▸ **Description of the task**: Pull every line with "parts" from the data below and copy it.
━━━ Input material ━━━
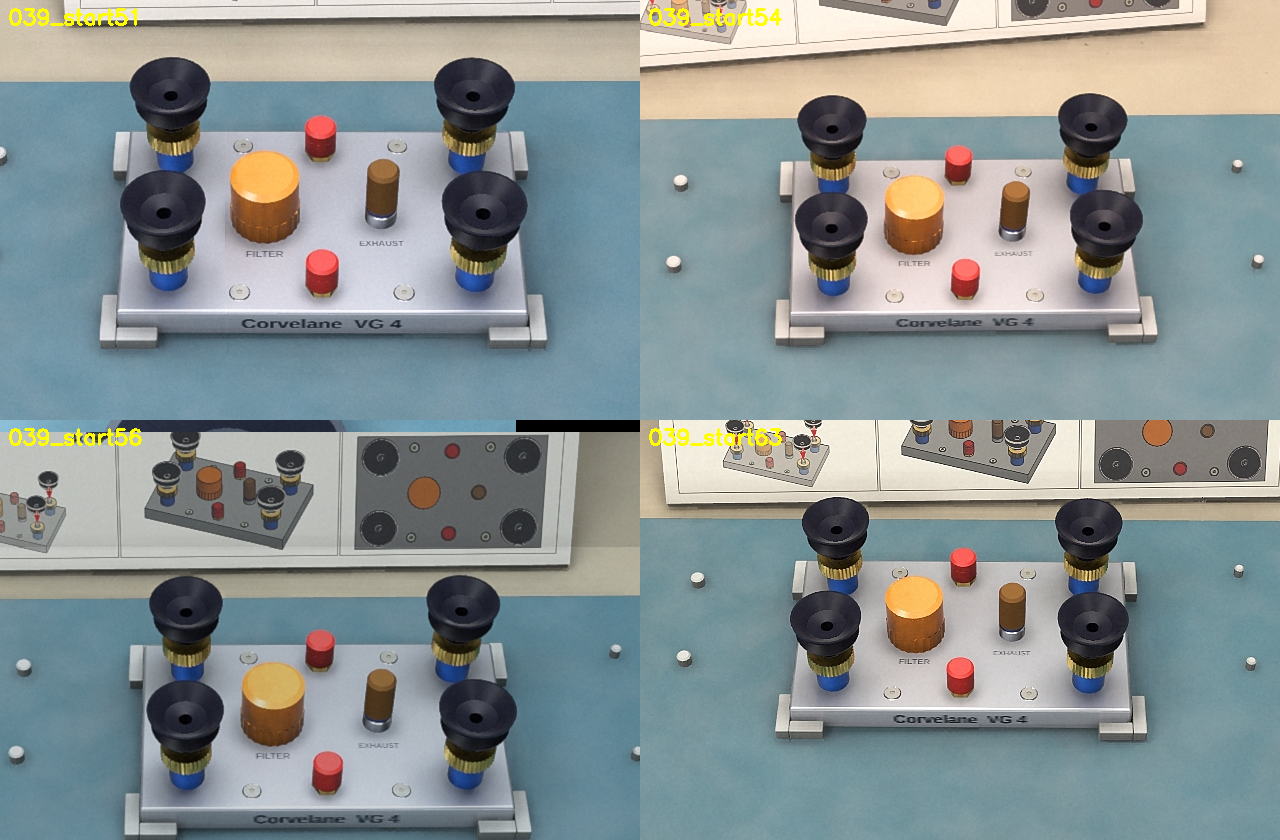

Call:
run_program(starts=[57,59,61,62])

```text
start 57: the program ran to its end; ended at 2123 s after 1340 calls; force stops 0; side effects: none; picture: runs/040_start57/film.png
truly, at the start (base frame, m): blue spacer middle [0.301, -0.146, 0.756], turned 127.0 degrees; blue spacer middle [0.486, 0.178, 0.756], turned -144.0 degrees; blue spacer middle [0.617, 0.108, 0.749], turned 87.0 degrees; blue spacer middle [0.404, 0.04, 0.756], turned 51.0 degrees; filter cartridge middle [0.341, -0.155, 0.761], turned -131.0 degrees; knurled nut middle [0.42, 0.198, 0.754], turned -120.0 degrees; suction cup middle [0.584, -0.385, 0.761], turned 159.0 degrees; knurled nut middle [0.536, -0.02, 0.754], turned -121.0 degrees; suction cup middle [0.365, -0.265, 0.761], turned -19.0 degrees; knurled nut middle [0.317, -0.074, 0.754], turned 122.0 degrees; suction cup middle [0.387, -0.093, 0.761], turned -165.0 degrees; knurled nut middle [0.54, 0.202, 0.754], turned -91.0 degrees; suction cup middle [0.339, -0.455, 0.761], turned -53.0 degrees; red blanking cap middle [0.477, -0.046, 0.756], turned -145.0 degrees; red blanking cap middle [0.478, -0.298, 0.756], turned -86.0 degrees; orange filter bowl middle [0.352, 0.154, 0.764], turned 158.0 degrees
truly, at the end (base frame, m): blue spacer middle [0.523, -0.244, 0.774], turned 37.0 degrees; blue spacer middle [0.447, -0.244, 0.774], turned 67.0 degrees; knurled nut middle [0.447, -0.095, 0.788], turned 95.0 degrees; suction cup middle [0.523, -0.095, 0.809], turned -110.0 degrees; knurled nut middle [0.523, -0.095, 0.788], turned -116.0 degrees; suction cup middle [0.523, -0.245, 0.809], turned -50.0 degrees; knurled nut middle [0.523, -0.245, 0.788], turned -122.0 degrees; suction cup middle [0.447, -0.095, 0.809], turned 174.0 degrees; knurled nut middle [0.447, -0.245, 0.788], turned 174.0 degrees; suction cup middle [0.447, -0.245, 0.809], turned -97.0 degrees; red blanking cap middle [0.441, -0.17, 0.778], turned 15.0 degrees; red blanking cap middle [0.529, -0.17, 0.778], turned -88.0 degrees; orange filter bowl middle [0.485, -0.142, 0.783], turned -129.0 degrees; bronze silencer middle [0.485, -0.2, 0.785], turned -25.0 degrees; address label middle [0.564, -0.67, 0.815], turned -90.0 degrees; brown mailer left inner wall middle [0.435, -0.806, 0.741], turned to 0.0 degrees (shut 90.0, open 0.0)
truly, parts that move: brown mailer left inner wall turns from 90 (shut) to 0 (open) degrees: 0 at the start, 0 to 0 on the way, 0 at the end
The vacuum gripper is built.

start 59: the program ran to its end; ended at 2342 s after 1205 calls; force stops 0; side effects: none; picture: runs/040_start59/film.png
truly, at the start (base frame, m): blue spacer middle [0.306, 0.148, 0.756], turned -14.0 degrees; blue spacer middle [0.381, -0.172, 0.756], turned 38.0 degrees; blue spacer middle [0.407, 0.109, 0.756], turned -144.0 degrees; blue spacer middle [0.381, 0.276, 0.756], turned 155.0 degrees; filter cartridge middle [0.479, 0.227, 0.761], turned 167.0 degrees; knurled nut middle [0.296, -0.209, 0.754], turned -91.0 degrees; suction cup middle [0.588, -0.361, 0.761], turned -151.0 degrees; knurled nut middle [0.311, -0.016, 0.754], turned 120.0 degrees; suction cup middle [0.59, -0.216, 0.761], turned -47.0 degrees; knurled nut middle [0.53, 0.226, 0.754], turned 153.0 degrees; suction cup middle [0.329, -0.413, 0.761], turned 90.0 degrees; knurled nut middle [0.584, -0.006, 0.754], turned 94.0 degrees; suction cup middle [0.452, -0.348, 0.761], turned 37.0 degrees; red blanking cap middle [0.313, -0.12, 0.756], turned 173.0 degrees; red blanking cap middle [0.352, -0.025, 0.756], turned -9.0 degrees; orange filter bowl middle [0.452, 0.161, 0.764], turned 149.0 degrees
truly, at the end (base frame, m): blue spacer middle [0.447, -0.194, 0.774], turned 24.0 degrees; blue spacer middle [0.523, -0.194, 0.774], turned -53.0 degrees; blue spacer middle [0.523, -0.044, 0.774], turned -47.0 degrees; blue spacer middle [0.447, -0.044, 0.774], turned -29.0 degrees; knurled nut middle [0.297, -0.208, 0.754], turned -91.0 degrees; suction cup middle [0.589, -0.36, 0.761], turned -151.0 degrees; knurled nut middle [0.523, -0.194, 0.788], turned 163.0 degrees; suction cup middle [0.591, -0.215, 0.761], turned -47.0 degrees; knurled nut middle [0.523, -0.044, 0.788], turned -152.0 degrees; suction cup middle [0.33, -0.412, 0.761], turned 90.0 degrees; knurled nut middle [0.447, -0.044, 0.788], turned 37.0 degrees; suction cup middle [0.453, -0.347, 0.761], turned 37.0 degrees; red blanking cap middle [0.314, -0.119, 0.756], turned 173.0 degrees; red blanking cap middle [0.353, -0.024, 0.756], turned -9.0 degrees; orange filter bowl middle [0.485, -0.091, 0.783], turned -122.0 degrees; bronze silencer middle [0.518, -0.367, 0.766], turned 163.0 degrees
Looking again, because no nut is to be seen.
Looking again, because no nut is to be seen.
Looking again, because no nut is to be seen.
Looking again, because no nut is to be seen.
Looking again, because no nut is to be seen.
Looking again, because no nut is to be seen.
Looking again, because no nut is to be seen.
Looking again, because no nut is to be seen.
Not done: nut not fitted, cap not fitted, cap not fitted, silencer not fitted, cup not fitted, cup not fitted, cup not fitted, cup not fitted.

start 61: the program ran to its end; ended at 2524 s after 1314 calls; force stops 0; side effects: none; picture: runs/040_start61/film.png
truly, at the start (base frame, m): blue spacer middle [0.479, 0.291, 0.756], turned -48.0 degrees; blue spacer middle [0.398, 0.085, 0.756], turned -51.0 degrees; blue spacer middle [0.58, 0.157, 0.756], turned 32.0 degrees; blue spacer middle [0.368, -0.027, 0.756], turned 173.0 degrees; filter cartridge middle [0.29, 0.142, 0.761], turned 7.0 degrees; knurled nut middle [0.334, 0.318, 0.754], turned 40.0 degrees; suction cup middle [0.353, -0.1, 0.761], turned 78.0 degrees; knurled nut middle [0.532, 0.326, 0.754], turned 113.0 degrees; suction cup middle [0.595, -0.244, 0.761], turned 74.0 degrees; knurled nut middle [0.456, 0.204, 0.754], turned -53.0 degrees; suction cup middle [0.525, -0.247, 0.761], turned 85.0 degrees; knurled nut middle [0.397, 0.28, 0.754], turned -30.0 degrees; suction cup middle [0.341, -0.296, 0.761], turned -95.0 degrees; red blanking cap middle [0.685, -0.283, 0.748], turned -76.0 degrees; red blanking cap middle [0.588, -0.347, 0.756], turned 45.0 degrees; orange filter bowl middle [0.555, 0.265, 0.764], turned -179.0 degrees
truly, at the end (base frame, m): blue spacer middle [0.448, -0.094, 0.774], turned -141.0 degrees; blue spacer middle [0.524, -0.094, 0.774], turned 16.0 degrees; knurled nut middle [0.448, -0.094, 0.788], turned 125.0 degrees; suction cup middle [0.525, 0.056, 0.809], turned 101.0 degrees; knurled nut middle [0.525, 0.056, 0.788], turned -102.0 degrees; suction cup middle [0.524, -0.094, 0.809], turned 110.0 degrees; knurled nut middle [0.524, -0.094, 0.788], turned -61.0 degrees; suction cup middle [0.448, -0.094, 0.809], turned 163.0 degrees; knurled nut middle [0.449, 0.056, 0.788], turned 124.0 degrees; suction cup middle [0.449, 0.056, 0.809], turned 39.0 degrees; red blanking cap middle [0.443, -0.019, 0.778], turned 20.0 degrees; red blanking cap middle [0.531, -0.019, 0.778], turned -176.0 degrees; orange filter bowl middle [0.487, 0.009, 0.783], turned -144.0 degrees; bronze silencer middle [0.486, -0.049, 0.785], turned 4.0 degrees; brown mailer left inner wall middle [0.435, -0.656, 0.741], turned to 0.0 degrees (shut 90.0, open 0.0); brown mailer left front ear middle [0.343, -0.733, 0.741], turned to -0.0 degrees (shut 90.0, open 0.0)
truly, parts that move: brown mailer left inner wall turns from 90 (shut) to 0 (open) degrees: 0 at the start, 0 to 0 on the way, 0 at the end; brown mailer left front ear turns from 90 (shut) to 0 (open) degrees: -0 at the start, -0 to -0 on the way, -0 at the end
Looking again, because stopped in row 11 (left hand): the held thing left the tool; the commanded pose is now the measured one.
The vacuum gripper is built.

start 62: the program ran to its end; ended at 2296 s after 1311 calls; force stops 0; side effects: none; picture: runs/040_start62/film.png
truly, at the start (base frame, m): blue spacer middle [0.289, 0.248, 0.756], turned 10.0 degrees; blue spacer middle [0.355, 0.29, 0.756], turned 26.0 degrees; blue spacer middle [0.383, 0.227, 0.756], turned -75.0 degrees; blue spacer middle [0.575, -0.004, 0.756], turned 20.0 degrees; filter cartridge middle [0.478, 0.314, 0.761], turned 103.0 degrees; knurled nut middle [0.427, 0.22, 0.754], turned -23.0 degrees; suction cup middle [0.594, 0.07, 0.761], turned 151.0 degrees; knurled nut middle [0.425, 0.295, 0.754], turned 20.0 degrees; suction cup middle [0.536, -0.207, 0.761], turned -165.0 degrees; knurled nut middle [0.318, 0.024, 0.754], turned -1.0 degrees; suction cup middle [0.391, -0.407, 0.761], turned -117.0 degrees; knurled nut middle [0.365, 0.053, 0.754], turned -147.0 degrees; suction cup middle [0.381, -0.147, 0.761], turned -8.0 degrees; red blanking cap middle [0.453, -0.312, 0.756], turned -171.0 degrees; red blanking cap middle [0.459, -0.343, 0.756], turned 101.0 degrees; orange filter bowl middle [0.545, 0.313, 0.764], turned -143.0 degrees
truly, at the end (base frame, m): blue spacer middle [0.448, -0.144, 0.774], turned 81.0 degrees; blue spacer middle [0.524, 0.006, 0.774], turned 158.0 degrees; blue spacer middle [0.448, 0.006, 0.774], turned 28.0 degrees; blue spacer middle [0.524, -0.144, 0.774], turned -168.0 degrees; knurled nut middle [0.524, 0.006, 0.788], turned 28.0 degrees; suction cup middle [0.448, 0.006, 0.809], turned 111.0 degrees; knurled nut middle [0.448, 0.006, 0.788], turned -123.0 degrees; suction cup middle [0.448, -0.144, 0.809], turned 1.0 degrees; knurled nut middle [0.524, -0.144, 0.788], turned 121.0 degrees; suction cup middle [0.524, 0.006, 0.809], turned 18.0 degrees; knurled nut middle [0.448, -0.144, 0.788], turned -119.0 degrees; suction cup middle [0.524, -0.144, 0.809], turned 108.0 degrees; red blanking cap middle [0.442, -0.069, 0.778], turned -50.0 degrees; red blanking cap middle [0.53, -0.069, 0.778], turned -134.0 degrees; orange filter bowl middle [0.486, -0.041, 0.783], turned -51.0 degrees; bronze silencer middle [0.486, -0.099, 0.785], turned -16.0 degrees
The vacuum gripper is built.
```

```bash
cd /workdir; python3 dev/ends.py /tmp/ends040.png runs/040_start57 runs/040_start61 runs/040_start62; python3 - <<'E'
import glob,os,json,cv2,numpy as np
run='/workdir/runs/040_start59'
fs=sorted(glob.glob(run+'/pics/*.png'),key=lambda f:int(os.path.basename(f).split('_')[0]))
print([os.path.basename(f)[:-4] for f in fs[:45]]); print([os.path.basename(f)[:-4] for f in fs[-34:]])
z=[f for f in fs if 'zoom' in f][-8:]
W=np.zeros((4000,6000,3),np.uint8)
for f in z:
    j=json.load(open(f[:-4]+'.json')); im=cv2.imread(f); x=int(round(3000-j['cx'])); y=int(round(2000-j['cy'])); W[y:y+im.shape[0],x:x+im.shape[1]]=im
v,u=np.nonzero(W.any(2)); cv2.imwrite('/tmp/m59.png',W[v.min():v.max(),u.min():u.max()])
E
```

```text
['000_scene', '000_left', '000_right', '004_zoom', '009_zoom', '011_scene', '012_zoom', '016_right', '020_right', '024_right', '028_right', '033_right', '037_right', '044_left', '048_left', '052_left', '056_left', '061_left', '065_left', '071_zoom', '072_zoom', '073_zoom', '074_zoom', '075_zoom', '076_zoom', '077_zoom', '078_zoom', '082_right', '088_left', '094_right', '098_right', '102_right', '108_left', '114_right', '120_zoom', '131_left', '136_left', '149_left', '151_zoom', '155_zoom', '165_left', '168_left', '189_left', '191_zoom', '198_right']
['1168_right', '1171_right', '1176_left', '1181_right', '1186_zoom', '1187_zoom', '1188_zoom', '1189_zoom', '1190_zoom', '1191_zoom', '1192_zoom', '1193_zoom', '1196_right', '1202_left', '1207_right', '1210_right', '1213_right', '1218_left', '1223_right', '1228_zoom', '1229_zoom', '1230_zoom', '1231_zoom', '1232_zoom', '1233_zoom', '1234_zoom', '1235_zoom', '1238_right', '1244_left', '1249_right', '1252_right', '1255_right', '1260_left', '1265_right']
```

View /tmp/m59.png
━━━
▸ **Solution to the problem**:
truly, parts that move: brown mailer left inner wall turns from 90 (shut) to 0 (open) degrees: 0 at the start, 0 to 0 on the way, 0 at the end
truly, parts that move: brown mailer left inner wall turns from 90 (shut) to 0 (open) degrees: 0 at the start, 0 to 0 on the way, 0 at the end; brown mailer left front ear turns from 90 (shut) to 0 (open) degrees: -0 at the start, -0 to -0 on the way, -0 at the end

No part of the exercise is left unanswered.